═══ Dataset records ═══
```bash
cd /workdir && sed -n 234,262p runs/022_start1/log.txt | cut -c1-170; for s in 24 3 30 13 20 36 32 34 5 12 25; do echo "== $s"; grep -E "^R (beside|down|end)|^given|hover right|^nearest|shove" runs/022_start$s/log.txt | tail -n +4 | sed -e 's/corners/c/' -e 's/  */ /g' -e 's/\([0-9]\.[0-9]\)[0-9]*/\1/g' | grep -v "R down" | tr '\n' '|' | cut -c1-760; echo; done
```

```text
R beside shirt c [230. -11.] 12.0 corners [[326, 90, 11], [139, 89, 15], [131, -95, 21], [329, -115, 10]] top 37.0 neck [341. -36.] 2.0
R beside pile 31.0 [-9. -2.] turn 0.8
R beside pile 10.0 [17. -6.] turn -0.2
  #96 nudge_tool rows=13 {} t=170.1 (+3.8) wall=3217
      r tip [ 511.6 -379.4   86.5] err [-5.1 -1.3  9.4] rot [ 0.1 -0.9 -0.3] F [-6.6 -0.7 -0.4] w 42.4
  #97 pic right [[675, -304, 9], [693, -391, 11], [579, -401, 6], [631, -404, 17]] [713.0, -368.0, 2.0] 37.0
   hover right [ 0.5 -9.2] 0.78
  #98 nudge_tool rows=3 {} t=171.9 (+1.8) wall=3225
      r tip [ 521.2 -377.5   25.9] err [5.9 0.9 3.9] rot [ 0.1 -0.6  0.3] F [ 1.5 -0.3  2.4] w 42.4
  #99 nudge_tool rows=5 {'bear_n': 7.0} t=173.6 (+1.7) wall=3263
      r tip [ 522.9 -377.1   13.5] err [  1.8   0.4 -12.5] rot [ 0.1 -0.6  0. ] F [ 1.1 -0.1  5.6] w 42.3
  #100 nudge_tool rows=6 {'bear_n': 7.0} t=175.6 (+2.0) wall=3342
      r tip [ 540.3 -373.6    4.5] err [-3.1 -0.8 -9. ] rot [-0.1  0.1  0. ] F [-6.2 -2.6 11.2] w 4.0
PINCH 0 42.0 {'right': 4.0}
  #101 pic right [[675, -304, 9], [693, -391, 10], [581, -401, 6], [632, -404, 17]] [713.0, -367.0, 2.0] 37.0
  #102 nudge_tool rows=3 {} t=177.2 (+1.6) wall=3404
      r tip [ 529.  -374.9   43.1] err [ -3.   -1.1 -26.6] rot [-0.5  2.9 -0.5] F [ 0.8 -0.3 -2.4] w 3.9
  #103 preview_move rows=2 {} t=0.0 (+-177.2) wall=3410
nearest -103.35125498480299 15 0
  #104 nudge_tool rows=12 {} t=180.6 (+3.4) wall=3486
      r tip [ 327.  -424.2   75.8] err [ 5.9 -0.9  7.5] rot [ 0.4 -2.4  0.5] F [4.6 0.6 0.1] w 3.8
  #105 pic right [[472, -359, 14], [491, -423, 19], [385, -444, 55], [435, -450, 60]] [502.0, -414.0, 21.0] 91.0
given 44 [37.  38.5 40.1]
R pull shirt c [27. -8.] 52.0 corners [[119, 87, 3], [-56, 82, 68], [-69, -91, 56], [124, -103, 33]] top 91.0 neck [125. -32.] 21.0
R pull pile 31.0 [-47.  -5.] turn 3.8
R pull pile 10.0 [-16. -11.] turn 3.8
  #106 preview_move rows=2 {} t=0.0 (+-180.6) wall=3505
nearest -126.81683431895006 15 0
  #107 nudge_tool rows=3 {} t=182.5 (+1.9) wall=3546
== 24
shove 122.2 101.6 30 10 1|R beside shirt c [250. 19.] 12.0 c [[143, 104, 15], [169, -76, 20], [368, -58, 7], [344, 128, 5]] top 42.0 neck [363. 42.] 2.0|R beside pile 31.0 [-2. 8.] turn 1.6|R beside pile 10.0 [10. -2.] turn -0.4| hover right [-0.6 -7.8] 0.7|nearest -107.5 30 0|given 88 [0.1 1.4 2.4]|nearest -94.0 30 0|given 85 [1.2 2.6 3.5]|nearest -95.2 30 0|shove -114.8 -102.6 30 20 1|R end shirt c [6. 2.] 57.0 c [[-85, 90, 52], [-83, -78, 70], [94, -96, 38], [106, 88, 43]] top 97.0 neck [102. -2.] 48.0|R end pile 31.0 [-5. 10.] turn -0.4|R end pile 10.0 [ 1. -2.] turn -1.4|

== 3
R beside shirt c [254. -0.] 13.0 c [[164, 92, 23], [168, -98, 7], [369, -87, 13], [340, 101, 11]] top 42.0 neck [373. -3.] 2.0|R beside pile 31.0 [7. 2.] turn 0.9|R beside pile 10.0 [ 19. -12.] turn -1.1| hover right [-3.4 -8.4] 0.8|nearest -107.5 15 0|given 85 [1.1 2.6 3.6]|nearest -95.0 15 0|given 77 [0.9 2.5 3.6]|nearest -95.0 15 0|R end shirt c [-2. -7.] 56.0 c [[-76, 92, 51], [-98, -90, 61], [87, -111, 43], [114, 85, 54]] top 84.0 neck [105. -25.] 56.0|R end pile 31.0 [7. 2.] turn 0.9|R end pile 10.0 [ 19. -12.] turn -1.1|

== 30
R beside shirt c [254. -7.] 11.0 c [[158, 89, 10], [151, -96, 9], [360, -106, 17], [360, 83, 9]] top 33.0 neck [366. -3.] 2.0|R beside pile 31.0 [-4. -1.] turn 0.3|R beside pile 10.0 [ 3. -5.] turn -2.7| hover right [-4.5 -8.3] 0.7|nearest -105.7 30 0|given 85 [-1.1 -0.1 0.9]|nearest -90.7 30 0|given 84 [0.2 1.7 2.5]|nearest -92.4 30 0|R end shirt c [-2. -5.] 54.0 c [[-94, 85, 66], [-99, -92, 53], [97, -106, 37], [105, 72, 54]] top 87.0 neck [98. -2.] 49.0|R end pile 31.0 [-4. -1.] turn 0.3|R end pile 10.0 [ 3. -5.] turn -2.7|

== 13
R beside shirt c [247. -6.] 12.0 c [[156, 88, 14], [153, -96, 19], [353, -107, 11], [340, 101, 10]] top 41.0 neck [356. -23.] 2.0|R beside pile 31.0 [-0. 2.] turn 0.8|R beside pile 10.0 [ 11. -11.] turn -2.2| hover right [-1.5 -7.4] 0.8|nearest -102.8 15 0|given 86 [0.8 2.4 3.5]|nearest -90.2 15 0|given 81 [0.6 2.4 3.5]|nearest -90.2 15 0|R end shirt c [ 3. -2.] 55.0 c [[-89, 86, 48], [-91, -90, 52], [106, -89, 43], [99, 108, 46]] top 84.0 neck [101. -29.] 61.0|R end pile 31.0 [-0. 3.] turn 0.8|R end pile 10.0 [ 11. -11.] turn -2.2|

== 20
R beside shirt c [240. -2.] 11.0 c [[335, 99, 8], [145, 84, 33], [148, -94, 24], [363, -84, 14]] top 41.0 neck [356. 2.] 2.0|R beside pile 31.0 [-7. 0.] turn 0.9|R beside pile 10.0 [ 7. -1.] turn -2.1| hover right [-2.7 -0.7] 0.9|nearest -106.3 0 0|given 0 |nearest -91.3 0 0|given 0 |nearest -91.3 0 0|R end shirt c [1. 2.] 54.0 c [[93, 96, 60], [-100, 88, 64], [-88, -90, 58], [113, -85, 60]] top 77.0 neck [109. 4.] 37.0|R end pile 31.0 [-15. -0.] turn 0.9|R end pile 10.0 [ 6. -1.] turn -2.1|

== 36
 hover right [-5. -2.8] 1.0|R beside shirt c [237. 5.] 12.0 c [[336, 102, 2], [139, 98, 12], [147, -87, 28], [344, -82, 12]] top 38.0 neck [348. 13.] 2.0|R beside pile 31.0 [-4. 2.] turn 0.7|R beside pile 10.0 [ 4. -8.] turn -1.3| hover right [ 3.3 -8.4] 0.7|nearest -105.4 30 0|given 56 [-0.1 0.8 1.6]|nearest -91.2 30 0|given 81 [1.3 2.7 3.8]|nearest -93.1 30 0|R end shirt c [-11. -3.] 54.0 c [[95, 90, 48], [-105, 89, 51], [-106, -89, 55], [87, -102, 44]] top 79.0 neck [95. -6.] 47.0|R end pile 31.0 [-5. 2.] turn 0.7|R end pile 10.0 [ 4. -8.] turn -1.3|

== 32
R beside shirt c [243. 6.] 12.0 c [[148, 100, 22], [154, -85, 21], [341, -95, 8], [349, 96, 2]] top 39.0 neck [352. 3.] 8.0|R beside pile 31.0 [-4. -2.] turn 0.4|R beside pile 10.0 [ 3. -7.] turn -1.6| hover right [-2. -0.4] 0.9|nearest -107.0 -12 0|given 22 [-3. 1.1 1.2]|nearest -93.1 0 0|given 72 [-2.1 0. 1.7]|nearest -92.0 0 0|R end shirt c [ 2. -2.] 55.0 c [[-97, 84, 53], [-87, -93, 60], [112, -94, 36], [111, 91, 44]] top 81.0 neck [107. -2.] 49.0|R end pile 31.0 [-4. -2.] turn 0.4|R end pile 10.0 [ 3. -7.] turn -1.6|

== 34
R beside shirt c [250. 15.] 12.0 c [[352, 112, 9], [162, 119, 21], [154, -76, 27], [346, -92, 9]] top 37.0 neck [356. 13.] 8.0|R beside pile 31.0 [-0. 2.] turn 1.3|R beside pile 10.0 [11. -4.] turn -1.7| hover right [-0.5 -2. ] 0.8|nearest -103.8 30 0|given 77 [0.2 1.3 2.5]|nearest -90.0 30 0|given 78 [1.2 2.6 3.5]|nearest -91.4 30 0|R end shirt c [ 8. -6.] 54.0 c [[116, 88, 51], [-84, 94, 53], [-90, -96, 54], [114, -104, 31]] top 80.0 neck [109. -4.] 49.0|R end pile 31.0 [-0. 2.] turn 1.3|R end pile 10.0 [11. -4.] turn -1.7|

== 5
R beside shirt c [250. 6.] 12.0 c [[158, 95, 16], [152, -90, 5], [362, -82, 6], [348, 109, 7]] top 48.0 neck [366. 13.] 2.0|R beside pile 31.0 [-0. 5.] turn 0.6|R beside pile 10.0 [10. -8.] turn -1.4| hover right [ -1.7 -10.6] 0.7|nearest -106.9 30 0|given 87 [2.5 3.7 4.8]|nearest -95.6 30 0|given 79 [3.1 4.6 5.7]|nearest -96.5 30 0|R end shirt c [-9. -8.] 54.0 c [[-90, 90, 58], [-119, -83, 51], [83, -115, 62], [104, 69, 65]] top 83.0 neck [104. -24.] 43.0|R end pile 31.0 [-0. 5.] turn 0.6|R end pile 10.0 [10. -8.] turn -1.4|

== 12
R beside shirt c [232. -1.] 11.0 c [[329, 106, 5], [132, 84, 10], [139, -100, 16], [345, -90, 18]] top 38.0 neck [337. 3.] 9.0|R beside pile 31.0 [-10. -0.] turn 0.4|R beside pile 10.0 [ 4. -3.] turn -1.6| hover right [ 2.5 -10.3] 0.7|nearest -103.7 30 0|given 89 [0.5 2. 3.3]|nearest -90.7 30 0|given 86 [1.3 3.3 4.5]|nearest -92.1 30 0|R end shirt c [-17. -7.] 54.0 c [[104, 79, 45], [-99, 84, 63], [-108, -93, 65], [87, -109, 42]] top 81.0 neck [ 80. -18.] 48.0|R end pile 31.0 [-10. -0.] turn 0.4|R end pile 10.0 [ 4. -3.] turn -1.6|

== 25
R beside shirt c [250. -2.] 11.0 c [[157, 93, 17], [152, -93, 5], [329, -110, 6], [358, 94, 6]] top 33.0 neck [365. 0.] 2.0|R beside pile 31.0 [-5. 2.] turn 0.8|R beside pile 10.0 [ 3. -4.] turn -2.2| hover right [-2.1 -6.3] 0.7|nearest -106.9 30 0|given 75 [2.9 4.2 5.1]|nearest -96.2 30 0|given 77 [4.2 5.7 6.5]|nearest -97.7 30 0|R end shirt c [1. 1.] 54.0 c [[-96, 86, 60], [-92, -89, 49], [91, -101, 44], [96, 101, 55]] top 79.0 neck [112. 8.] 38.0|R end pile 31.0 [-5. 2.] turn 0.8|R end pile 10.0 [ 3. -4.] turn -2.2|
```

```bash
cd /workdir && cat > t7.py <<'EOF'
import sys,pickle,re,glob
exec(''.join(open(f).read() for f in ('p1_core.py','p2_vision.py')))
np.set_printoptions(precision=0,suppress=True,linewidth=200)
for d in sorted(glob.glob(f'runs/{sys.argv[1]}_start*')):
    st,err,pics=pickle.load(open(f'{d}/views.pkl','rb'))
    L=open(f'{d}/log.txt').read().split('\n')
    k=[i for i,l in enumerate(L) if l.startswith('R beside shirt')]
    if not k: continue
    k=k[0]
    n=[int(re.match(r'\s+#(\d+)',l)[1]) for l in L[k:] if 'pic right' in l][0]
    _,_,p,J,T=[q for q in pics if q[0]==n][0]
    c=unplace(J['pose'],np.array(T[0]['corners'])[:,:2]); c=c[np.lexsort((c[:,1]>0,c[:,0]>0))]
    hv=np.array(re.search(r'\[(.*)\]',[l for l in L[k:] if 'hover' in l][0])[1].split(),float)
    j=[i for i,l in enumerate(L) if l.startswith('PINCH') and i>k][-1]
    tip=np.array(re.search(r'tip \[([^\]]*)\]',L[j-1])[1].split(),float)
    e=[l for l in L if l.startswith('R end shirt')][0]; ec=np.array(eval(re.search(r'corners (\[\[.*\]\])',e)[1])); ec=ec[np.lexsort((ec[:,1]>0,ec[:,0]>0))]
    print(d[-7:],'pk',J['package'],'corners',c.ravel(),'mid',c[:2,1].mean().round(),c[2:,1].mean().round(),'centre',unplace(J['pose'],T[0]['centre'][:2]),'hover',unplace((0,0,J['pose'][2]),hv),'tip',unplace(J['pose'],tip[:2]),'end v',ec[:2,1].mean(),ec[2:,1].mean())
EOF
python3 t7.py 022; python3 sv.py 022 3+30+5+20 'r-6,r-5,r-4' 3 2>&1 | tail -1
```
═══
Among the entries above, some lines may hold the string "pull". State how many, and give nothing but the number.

3